Early Press Screening For The Hobbit Fails To Wow Critics, 48fps Is A Killer
He might have served ever-faithful fans of the source material, the more po-faced critics of the film world - The Return of the King was the first fantasy film to win Best Picture, remember – and suited execs at New Line Cinema with his ambitious adaptation of J.R.R. Tolkien's epic fantasy trilogy The Lord Of The Rings, but Peter Jackson faces an uphill struggle to appease them all with trilogy prequel double-header The Hobbit if early reactions to press screenings are to be believed.
Having been at the fore-front of the push in motion-capture technology with the likes of Gollum, the re-birth of the Eighth Wonder of the World in 2005's King Kong remake and being one of the key instruments in the big-screen debut of Tintin, Jackson is now triumphing a new camera rig that shoots at 48fps rather than the cinematic-standard 24fps. Jackson has said from the very beginning it results in a much smoother, more lifelike image that will also make 3D less of a strain on eyes – the format another first for Middle Earth.
But his enthusiasm has been hastily swamped by those critics who managed to catch a 10-minute glimpse of Martin Freeman as Bilbo and his 13-dwarf strong companion party at this year's CinemaCon. Many of whom have been left despondent by the way the upping in frames captured per second has left the footage feeling altogether non-cinematic and absent of much of the 'magic' that Jackson, Walsh et al. conjured within the trilogy. Devin Faraci at Badass Digest, for one, dismisses the early footage as reminiscent of “that soap opera look you get from badly calibrated Tvs...[like a] hi-def version of the 1970s I, Claudius.”
“The 48fps footage I saw looked terrible,” he continues in no uncertain terms. “The sets looked like sets and it looked completely non-cinematic. The magical illusion of cinema is stripped away completely.” Though he did describe how the landscape helicopter shots of Middle Earth were nothing short of stunning. One projectionist told the LA Times that the film “looked like a made-for-TV movie...It was too accurate, too clear. The contrast ratio isn't there yet – everything looked either too bright or black.”

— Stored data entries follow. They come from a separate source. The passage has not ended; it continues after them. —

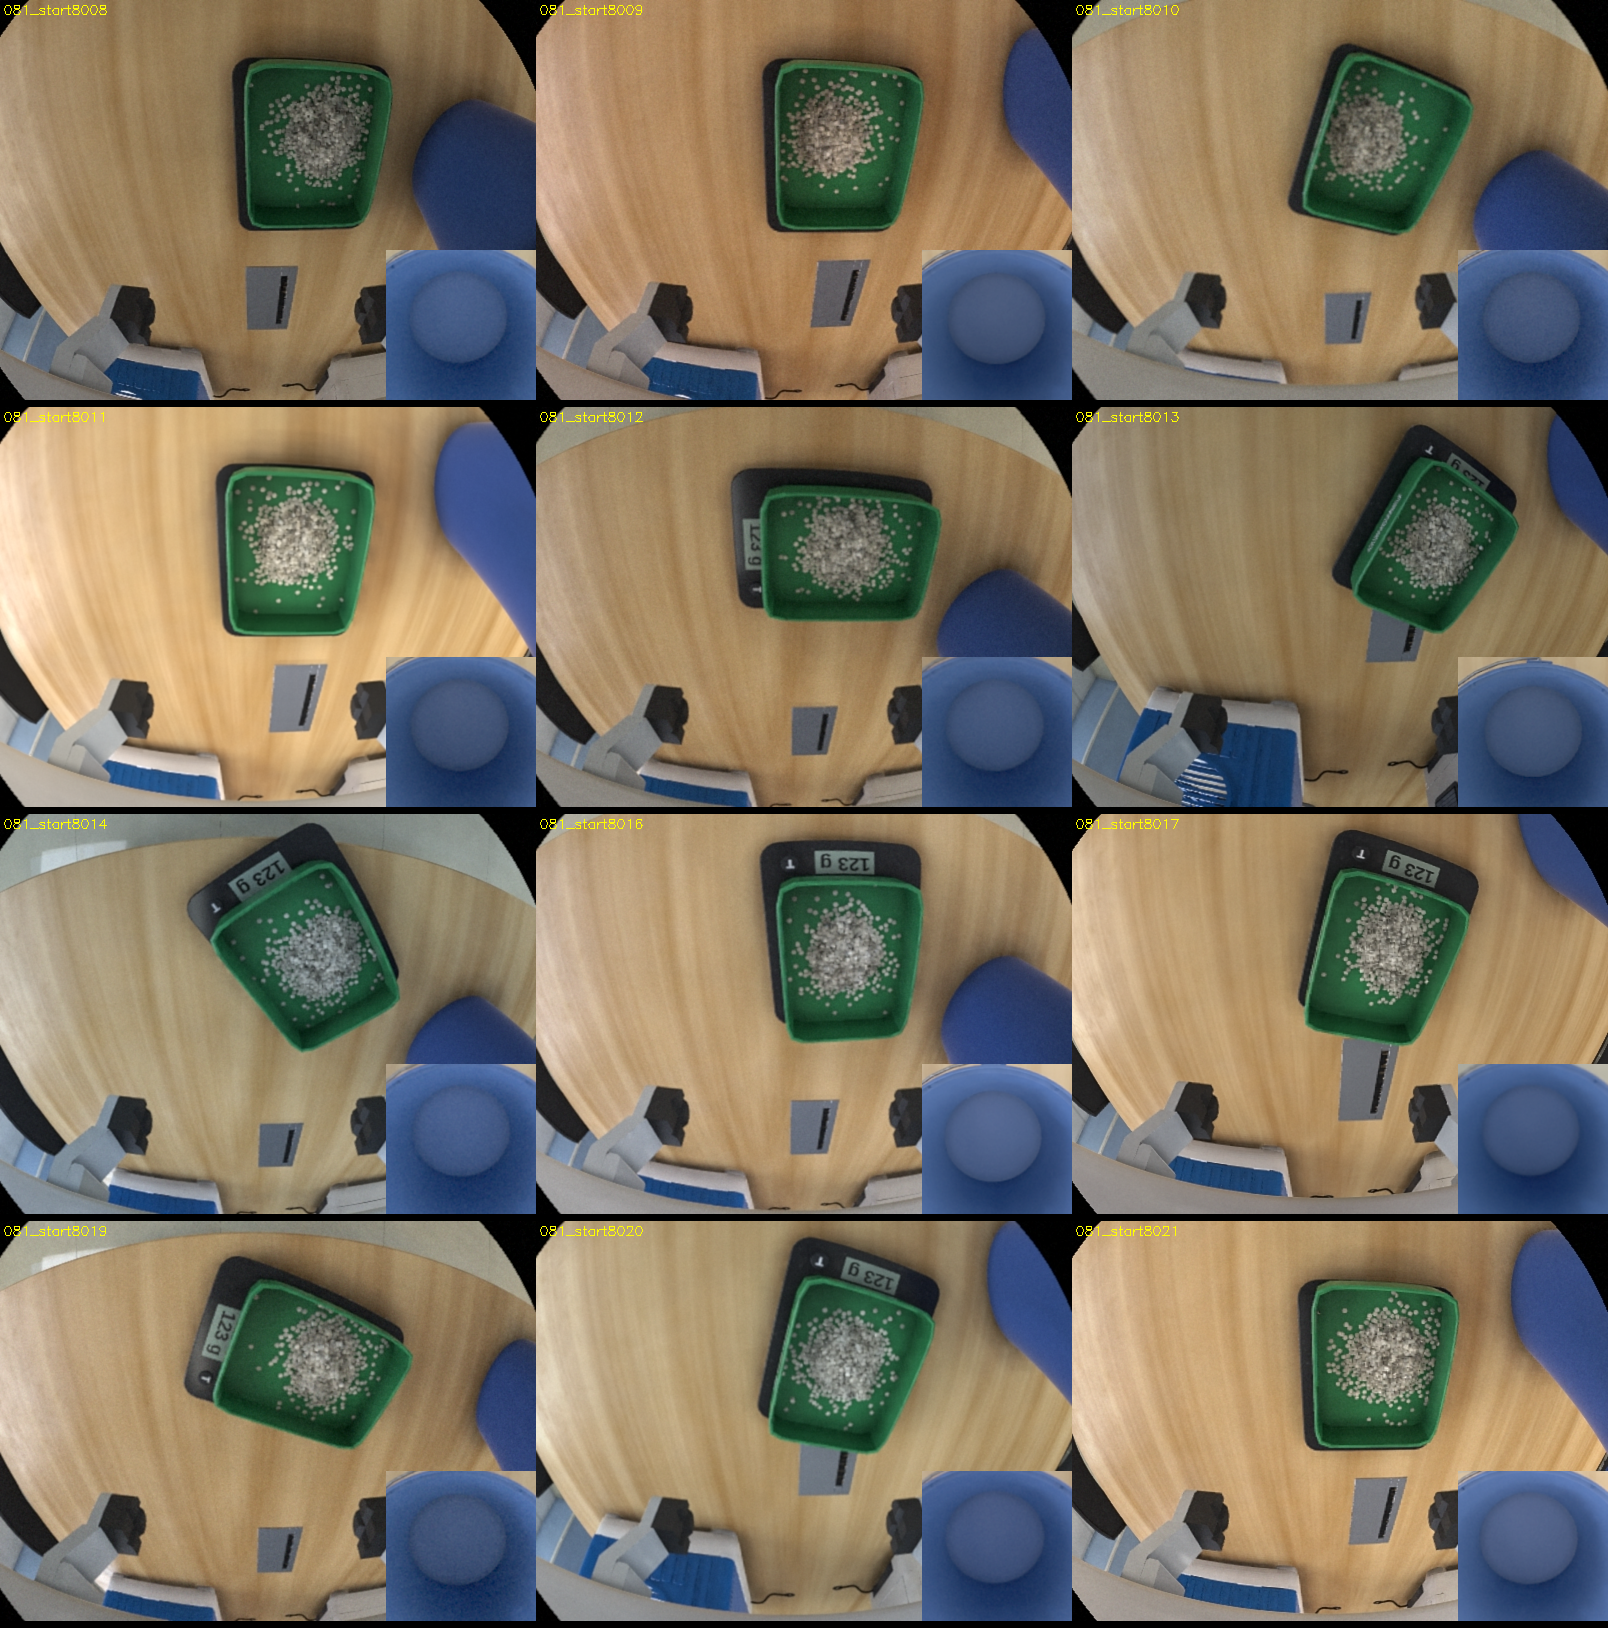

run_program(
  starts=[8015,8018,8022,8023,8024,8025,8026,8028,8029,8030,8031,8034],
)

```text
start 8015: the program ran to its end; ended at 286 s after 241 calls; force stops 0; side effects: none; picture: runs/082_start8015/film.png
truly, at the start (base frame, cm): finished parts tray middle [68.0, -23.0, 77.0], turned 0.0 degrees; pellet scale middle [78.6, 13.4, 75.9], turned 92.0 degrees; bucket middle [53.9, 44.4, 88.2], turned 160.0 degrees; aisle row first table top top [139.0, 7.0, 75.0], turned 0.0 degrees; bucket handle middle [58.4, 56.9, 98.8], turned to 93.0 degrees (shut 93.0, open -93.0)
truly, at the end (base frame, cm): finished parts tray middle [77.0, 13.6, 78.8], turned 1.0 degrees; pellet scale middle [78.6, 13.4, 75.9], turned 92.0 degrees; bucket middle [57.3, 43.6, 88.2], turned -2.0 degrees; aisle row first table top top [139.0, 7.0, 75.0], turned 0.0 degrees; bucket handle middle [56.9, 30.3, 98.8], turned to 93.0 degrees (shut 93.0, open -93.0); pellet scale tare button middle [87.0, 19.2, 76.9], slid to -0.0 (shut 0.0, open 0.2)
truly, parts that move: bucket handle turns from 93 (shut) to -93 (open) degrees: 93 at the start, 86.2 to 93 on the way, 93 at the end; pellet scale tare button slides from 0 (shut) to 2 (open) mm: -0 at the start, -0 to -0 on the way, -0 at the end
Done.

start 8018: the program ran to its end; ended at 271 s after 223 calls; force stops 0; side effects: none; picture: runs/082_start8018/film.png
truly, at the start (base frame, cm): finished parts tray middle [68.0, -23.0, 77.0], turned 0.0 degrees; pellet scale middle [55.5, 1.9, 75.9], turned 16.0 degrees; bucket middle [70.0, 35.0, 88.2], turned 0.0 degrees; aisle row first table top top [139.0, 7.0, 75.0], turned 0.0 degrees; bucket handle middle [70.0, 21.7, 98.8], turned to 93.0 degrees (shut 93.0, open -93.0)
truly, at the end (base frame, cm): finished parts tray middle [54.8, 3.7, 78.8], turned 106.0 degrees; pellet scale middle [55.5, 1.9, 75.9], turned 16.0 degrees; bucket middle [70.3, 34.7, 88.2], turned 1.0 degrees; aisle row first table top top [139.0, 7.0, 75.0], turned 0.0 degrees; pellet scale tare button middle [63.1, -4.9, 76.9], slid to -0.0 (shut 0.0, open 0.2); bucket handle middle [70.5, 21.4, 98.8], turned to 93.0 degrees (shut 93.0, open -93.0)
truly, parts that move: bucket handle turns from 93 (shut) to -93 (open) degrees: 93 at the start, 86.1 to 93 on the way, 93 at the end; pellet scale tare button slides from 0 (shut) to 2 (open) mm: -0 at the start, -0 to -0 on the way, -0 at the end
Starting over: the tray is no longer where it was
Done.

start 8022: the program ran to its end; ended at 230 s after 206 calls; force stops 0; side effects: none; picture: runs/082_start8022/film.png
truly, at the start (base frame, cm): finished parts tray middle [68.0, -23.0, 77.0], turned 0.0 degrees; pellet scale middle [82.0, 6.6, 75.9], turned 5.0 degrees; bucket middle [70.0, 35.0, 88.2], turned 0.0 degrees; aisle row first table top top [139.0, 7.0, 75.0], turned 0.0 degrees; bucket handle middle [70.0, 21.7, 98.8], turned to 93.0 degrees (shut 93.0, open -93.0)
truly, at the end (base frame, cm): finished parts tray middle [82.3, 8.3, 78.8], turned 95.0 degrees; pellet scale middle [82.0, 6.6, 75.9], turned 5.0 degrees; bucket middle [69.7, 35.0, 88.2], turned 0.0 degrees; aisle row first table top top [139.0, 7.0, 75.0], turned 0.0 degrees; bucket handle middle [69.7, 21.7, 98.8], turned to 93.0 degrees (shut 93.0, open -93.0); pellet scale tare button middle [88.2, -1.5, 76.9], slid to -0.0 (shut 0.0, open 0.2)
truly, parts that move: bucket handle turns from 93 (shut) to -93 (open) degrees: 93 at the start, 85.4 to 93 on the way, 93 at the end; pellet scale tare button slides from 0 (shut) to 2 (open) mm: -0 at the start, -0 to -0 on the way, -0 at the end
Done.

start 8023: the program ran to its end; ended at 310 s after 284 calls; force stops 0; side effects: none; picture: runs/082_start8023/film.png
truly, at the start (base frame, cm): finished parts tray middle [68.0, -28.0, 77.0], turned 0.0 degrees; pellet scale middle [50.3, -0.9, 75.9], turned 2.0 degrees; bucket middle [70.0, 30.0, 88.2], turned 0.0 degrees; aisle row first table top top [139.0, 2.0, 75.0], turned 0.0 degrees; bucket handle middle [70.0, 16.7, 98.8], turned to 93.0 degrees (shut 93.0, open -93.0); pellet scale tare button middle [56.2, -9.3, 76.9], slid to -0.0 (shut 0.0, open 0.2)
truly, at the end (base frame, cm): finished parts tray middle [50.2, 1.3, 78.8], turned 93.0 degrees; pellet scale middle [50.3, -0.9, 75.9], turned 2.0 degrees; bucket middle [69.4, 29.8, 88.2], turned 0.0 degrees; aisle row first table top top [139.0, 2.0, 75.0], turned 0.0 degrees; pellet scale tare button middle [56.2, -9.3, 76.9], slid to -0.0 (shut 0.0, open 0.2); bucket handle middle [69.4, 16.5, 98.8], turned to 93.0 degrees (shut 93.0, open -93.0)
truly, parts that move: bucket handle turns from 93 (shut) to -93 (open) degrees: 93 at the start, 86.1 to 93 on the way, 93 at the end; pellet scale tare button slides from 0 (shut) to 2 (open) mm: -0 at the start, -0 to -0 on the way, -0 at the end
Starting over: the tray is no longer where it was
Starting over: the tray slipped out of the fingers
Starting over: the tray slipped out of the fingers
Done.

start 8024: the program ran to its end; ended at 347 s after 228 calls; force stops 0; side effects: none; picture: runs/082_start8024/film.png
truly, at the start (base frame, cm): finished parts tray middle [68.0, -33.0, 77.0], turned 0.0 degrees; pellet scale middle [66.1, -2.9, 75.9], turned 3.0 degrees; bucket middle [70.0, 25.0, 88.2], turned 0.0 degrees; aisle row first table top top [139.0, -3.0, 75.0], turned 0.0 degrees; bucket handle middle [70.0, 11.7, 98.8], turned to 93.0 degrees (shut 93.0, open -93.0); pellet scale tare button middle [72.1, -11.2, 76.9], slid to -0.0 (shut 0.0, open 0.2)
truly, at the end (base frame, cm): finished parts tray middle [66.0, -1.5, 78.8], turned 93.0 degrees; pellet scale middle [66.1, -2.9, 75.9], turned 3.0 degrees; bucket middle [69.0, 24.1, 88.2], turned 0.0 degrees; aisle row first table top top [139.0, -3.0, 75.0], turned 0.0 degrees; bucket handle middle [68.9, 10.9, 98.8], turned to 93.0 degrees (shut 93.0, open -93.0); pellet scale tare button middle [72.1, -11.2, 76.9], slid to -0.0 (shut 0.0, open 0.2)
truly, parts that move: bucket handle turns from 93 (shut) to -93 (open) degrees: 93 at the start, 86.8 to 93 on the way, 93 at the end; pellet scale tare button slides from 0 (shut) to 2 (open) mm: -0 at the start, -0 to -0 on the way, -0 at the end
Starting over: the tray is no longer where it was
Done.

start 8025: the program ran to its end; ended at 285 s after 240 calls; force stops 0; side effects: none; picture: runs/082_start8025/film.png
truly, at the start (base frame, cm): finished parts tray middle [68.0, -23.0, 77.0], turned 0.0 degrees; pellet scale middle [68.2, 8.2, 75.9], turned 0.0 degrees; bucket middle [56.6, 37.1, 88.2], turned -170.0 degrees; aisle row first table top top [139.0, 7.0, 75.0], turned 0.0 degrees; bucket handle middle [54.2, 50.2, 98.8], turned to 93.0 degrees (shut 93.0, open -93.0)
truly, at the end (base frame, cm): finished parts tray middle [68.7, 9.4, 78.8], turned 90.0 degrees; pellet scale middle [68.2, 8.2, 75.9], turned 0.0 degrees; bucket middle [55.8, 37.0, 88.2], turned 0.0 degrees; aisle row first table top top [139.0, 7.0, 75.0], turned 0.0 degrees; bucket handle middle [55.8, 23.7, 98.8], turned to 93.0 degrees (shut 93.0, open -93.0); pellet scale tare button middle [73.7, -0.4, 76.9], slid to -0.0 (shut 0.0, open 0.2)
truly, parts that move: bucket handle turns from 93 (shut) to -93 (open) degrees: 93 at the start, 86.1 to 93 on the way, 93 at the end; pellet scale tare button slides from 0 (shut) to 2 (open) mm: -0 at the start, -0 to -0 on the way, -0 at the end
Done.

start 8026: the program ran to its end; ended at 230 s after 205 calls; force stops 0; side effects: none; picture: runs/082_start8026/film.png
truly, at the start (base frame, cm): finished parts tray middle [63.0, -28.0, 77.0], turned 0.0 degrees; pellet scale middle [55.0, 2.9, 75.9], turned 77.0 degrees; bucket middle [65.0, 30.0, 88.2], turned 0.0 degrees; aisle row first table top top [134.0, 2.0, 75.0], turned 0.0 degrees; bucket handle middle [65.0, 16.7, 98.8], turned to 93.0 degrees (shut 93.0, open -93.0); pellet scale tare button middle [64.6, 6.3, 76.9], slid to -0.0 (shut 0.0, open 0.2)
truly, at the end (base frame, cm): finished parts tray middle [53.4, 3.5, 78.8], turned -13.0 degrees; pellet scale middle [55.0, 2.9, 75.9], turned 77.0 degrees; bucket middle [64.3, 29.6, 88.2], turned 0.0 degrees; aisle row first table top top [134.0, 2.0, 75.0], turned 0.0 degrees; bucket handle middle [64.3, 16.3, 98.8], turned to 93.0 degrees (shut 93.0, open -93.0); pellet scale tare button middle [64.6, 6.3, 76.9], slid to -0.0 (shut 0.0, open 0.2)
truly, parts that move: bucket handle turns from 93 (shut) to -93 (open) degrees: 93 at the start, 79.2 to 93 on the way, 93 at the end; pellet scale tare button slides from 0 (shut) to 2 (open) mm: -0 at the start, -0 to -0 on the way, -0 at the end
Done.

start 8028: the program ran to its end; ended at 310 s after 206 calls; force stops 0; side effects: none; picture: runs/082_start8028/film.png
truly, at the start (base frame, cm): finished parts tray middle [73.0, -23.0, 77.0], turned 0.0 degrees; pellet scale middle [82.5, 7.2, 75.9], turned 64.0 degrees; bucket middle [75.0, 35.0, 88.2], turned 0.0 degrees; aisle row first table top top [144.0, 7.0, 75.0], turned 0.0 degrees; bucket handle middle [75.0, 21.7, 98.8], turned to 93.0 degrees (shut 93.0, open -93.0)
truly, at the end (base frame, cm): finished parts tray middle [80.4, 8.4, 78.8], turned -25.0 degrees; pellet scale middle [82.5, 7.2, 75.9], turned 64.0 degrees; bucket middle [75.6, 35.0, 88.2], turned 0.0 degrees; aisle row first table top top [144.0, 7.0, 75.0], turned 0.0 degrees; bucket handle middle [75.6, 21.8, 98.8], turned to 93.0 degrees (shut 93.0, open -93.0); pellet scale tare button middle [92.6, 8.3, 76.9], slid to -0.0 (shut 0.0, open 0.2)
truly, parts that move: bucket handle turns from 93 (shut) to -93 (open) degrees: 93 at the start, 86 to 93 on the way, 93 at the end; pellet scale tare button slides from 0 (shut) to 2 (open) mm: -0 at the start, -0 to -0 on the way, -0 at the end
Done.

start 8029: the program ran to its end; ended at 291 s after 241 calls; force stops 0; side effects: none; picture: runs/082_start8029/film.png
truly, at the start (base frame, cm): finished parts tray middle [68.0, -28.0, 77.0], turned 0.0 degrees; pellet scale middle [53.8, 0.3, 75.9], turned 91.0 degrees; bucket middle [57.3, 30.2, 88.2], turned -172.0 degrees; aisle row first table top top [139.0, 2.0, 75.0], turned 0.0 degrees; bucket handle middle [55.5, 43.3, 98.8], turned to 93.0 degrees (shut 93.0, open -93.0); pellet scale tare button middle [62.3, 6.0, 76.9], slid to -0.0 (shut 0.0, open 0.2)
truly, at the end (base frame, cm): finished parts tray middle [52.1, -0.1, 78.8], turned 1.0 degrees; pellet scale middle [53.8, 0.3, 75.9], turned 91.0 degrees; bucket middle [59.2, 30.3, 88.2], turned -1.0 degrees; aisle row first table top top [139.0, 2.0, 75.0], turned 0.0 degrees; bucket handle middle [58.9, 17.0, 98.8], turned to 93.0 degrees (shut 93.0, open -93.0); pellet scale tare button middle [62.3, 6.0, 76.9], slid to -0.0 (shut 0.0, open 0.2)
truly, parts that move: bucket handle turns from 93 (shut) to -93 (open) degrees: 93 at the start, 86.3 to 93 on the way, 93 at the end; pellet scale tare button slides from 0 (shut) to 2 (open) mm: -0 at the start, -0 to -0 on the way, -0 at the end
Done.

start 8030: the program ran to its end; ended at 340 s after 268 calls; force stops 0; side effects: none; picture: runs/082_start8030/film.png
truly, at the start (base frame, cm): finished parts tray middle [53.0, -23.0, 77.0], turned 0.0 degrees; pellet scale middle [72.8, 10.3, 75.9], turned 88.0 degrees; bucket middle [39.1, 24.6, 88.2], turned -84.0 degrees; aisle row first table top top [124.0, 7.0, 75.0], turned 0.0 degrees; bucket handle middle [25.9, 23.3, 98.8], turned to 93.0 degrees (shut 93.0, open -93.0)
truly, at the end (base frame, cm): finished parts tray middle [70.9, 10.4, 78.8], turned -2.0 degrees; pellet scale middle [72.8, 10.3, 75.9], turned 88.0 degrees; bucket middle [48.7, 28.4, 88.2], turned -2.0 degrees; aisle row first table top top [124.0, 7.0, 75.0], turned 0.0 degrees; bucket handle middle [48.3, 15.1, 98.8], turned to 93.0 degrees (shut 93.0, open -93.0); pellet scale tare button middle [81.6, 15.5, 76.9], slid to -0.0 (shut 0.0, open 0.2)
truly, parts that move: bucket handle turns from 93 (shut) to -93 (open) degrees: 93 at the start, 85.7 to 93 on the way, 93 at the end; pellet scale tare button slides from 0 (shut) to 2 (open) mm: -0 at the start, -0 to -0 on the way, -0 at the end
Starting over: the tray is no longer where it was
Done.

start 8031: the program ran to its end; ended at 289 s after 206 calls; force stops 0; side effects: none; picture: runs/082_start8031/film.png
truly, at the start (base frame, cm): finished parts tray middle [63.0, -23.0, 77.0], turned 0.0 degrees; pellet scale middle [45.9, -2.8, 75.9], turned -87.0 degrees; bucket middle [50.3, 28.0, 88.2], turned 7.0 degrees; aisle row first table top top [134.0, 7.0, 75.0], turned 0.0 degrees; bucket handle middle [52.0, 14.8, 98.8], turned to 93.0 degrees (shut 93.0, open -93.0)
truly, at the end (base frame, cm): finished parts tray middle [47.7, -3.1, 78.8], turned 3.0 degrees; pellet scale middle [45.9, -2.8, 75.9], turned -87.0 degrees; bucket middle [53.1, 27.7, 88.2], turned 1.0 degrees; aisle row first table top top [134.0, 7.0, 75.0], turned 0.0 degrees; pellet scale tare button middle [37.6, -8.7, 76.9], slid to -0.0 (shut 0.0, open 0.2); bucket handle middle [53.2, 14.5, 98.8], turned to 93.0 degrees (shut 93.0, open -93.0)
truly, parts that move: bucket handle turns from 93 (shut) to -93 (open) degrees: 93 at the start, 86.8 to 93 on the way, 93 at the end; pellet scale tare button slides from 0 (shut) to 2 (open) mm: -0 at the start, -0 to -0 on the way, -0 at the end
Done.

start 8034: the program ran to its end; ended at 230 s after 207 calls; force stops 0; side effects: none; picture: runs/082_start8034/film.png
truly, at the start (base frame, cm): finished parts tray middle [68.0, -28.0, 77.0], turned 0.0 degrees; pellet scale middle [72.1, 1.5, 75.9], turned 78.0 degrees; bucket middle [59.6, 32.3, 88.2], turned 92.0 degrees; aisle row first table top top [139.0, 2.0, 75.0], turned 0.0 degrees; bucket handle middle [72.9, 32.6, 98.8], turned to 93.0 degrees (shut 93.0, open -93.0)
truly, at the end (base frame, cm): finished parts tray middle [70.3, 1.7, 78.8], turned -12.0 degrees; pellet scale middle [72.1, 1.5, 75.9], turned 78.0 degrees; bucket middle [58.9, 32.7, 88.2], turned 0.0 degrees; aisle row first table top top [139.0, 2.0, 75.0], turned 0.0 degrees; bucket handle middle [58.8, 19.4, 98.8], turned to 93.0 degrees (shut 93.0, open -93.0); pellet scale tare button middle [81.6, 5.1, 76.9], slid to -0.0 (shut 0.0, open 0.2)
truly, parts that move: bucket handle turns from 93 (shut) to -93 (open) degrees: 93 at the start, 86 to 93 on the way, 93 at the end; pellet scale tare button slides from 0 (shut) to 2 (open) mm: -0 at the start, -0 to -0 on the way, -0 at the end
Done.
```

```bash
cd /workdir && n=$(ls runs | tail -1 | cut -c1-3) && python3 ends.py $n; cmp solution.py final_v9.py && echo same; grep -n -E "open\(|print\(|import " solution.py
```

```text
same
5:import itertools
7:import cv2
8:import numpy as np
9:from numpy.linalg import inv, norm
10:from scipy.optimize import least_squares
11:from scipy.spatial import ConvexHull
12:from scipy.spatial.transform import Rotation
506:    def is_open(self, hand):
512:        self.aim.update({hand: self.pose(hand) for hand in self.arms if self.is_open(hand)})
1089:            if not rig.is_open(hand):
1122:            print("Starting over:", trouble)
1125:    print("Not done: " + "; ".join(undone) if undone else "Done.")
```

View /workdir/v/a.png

Peter Sciretta from Slash Film, who had also been an early believer in 48fps himself, described how it was “jarring” seeing the LOTR universe in 48fps. “The change from 24fps to 48fps is HUGE. It completely changes what every image looks like; the movements, the tone, everything is different.” Before rounding it off with, “it looked like a made-for-television BBC movie.” There's that comparison again.Jackson with The Hobbit's 3D Red EPIC rig that brings 48fps to Middle Earth
Sciretta, amongst others, have been amazed at how the footage results in the sets looking like sets, the many races of Middle Earth looking distinctly like actors, in make-up and costumes, larping (that is, live-action role-playing folks). “More noticeable in the footage,” Sciretta adds, “was the make-up, the sets, the costumes. Hobbiton and Middle Earth didn't feel like a different universe, it felt like a special effect, a film set with actors in costumes. It looked like behind the scenes footage.”
Jackson might have hit the nail on the head in saying 48fps lends a tangible realism to film (not necessarily a good thing when you're crafting a world where elfs, dwarfs and dragons exist), but on this basis he's going to have a hard time convincing other directors – besides James Cameron, who is as drawn to cutting-edge technology as a blue-bell fly is to faecal matter (no similarity intended) - to follow suit.